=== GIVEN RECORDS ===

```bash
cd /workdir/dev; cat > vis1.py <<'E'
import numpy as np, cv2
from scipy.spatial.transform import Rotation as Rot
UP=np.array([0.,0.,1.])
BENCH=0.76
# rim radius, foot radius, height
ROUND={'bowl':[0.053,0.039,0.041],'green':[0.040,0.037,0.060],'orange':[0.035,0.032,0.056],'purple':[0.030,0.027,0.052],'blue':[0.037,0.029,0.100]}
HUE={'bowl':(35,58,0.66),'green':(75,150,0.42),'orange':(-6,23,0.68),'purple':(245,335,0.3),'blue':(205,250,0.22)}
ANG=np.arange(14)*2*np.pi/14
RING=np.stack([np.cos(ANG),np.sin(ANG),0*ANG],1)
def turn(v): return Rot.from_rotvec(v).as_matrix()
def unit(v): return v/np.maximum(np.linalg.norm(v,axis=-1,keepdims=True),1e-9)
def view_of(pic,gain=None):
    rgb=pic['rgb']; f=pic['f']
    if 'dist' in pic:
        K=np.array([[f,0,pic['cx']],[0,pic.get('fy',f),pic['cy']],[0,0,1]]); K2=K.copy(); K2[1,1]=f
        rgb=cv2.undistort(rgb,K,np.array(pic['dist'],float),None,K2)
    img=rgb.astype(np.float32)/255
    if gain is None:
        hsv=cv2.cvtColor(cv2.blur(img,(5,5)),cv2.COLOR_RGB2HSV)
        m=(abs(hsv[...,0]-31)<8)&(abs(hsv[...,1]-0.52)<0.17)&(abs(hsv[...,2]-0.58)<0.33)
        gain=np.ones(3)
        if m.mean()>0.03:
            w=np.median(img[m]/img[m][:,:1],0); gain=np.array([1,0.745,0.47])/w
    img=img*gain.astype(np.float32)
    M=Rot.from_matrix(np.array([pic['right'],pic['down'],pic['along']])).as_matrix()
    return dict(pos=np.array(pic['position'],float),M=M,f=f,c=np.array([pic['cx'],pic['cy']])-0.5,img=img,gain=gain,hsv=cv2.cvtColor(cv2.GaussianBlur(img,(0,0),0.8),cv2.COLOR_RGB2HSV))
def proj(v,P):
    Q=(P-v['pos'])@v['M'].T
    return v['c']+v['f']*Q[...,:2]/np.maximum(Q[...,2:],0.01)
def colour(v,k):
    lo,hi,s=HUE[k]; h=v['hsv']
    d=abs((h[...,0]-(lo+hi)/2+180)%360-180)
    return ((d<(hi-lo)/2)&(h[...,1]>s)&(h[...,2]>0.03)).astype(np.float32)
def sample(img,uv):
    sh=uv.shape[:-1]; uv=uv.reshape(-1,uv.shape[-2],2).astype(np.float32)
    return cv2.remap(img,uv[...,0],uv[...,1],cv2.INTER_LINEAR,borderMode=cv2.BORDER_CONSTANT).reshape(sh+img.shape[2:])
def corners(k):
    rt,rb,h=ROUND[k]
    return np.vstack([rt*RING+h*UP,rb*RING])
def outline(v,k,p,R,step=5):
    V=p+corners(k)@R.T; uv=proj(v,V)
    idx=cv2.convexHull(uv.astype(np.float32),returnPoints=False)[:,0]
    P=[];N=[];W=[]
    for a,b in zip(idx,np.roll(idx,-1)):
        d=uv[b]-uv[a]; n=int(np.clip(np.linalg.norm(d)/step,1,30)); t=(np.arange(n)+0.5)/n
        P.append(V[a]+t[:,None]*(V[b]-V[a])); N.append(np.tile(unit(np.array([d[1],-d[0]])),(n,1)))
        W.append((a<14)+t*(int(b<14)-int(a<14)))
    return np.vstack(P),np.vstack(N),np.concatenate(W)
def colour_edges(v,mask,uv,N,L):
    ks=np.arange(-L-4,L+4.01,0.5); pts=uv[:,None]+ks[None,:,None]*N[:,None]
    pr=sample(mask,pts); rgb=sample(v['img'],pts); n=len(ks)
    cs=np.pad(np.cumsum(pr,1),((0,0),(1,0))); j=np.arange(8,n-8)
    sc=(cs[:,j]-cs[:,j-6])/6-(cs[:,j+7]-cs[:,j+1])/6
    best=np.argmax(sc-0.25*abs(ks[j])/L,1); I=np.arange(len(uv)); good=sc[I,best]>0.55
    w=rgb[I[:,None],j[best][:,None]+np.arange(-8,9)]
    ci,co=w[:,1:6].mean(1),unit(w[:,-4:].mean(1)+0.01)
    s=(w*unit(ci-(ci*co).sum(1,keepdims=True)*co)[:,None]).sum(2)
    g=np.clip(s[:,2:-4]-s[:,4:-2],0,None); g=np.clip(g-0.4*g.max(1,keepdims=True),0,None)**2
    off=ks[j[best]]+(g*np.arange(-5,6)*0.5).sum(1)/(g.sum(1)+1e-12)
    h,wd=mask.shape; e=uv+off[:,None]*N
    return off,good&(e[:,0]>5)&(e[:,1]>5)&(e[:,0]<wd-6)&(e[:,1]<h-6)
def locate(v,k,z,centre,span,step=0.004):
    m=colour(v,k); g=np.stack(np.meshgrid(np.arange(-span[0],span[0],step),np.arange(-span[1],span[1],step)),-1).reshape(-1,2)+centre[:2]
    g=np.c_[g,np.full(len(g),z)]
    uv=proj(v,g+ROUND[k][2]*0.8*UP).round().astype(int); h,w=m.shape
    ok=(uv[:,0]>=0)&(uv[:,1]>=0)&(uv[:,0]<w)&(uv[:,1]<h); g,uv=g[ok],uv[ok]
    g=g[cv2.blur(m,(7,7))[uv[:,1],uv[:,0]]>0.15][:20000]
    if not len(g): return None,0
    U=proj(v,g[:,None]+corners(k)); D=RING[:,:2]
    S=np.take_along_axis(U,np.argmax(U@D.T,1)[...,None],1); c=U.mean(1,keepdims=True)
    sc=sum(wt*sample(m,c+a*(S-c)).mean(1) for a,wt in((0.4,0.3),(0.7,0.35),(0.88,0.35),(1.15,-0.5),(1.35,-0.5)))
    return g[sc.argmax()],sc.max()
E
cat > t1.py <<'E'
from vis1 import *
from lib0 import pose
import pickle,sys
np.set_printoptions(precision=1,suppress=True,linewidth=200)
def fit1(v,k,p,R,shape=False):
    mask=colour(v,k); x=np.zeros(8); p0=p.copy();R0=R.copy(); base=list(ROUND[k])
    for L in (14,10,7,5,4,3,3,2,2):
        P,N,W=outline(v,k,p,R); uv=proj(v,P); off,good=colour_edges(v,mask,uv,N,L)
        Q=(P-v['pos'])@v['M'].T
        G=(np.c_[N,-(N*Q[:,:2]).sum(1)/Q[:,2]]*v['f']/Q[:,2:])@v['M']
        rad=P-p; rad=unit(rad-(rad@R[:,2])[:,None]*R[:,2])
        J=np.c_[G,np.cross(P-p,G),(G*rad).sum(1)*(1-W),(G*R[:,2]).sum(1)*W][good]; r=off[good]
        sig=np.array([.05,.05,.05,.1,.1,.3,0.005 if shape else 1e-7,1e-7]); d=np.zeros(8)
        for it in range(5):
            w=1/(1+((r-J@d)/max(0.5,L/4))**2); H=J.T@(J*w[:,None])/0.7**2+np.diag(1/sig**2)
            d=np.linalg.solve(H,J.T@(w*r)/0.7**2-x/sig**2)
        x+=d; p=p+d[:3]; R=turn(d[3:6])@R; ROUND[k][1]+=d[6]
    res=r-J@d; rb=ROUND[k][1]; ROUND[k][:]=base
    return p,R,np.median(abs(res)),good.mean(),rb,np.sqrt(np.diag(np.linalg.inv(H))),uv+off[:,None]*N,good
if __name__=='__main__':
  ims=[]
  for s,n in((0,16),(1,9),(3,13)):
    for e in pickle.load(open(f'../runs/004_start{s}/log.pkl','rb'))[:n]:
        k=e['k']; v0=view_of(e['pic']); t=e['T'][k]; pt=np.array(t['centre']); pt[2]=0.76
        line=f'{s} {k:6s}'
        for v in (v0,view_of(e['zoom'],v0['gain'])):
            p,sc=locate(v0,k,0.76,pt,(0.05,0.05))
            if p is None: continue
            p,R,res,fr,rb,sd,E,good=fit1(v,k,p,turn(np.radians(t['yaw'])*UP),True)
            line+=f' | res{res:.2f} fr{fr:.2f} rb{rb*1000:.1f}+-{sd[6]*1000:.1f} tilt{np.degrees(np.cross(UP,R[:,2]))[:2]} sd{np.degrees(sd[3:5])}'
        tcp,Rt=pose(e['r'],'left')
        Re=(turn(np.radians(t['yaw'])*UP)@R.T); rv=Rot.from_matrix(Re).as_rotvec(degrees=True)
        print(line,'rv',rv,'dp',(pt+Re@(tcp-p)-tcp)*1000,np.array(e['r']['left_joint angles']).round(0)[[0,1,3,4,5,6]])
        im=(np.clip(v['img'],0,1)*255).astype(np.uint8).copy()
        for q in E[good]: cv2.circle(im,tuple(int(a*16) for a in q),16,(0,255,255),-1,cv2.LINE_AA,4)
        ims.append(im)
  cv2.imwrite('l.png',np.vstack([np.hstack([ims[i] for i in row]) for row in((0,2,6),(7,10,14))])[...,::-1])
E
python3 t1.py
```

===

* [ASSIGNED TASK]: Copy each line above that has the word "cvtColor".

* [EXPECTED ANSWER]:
        hsv=cv2.cvtColor(cv2.blur(img,(5,5)),cv2.COLOR_RGB2HSV)
    return dict(pos=np.array(pic['position'],float),M=M,f=f,c=np.array([pic['cx'],pic['cy']])-0.5,img=img,gain=gain,hsv=cv2.cvtColor(cv2.GaussianBlur(img,(0,0),0.8),cv2.COLOR_RGB2HSV))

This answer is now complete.